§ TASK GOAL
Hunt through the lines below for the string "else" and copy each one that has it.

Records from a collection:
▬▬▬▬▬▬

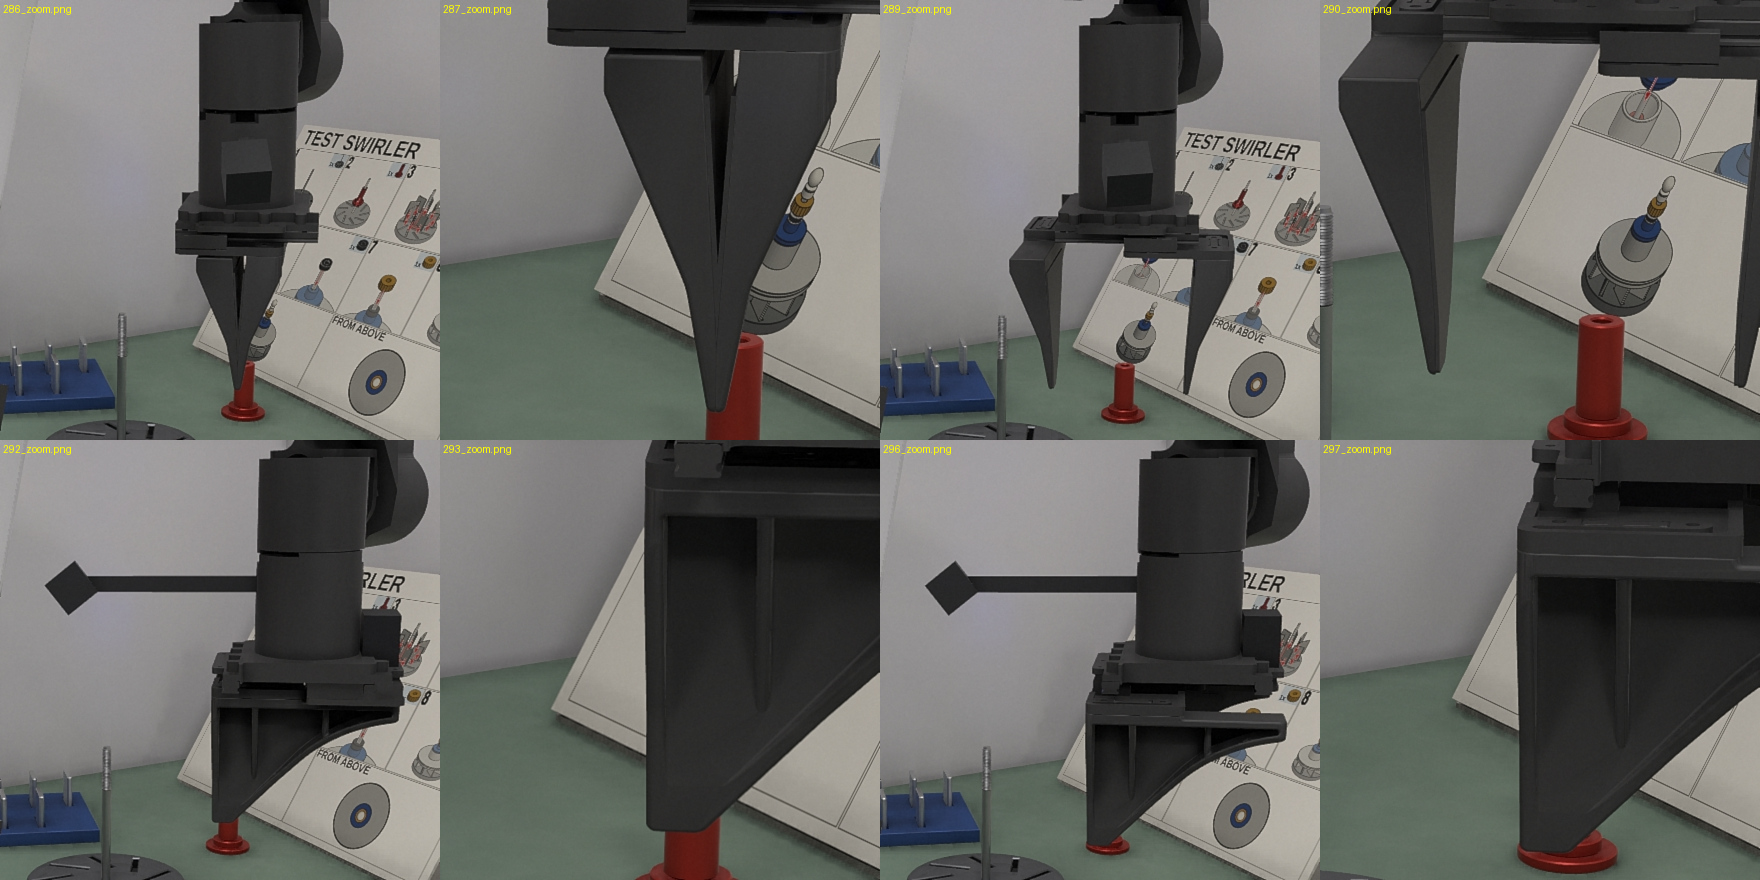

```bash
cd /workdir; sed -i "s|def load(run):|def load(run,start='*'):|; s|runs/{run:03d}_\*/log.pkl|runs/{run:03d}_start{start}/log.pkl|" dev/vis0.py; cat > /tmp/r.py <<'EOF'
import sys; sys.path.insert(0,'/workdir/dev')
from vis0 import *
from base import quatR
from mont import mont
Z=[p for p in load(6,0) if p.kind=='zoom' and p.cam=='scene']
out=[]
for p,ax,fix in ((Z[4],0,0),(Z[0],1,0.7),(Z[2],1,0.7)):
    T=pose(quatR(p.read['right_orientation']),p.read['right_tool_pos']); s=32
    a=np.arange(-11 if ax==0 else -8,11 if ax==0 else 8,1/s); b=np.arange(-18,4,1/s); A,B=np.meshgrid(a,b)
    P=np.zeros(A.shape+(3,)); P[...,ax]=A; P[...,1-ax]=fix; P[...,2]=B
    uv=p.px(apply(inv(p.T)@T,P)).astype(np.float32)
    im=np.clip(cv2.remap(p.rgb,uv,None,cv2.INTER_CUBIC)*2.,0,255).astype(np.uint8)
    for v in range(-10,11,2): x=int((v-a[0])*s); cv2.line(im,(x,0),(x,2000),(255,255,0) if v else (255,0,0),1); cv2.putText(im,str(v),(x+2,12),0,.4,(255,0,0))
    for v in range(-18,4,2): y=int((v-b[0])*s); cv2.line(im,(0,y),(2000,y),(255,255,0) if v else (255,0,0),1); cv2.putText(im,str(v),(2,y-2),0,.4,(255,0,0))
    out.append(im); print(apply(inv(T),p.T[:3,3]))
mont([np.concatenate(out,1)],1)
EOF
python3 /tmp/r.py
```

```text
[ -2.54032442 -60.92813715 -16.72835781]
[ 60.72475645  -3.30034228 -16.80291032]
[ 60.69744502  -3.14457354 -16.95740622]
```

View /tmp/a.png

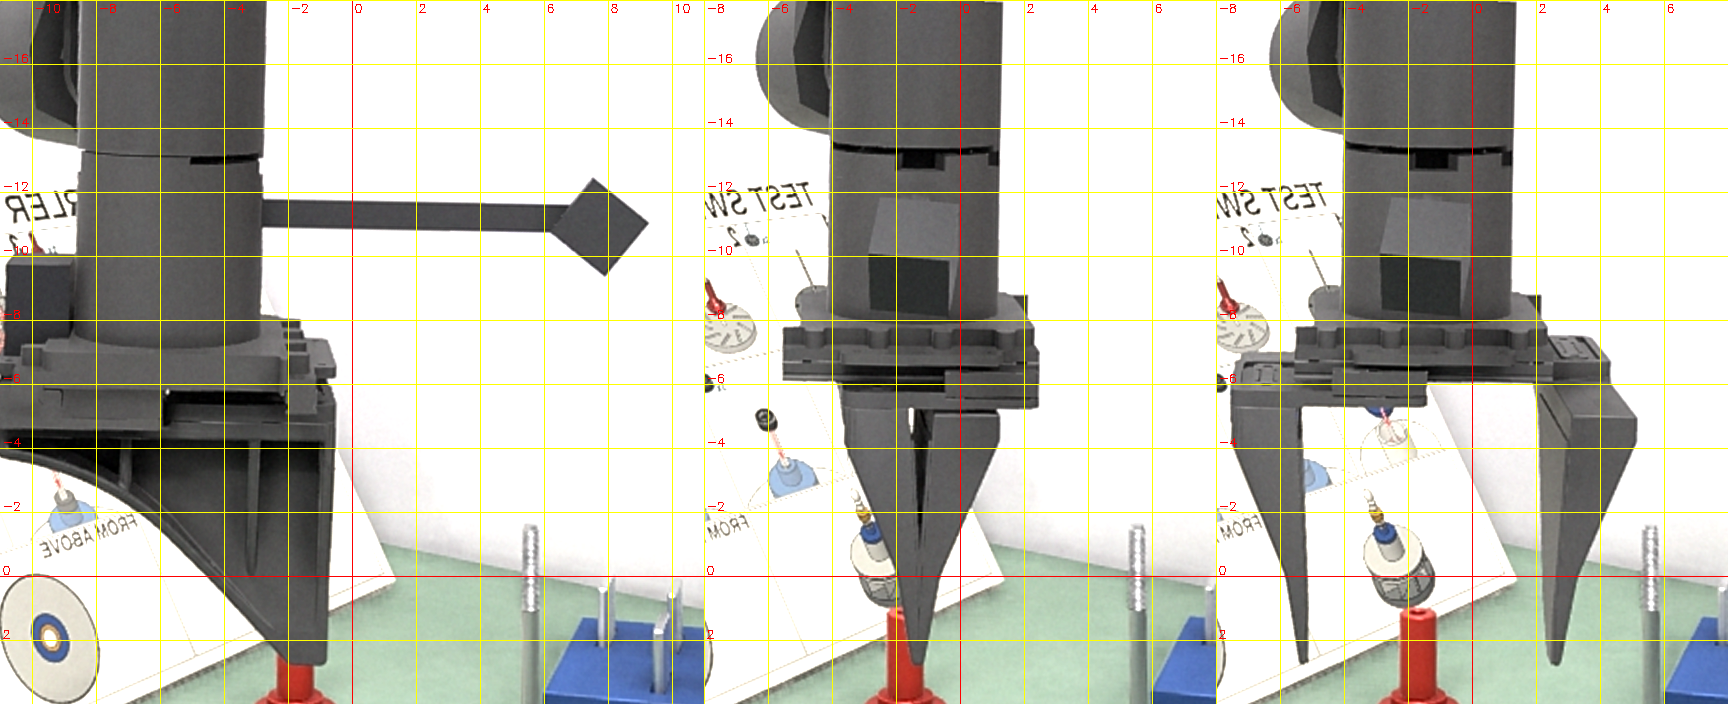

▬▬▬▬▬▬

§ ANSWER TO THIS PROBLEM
    a=np.arange(-11 if ax==0 else -8,11 if ax==0 else 8,1/s); b=np.arange(-18,4,1/s); A,B=np.meshgrid(a,b)
    for v in range(-10,11,2): x=int((v-a[0])*s); cv2.line(im,(x,0),(x,2000),(255,255,0) if v else (255,0,0),1); cv2.putText(im,str(v),(x+2,12),0,.4,(255,0,0))
    for v in range(-18,4,2): y=int((v-b[0])*s); cv2.line(im,(0,y),(2000,y),(255,255,0) if v else (255,0,0),1); cv2.putText(im,str(v),(2,y-2),0,.4,(255,0,0))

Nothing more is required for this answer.